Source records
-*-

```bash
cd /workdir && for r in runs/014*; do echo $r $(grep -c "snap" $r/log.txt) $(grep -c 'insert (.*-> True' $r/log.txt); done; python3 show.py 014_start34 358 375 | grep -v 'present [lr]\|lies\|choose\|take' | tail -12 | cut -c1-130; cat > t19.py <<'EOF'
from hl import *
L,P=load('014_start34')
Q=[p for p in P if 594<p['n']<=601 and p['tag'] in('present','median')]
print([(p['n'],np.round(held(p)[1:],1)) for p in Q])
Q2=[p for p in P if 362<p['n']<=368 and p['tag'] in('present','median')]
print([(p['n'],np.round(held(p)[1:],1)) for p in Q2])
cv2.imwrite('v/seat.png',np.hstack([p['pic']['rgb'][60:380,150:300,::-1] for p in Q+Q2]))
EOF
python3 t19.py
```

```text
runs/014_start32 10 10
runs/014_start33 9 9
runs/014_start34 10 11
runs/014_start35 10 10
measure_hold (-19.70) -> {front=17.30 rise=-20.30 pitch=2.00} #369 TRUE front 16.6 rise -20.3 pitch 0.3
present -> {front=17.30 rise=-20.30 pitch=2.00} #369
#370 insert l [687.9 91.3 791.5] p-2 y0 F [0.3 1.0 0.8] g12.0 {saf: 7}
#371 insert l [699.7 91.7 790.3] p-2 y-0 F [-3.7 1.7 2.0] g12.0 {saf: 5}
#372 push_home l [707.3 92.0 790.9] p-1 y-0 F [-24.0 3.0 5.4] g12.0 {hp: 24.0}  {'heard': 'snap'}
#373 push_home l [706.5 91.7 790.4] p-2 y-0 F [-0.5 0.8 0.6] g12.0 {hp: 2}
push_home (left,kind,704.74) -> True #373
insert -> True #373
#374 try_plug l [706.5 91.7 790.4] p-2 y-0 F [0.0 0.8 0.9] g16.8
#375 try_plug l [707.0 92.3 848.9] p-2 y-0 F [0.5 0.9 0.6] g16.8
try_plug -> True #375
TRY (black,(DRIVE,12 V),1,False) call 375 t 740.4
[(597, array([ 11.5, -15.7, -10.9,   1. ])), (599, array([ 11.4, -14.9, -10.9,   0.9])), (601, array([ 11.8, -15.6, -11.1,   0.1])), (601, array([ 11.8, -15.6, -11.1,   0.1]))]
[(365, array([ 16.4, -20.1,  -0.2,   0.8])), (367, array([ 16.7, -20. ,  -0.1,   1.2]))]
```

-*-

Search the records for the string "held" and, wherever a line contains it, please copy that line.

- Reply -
print([(p['n'],np.round(held(p)[1:],1)) for p in Q])
print([(p['n'],np.round(held(p)[1:],1)) for p in Q2])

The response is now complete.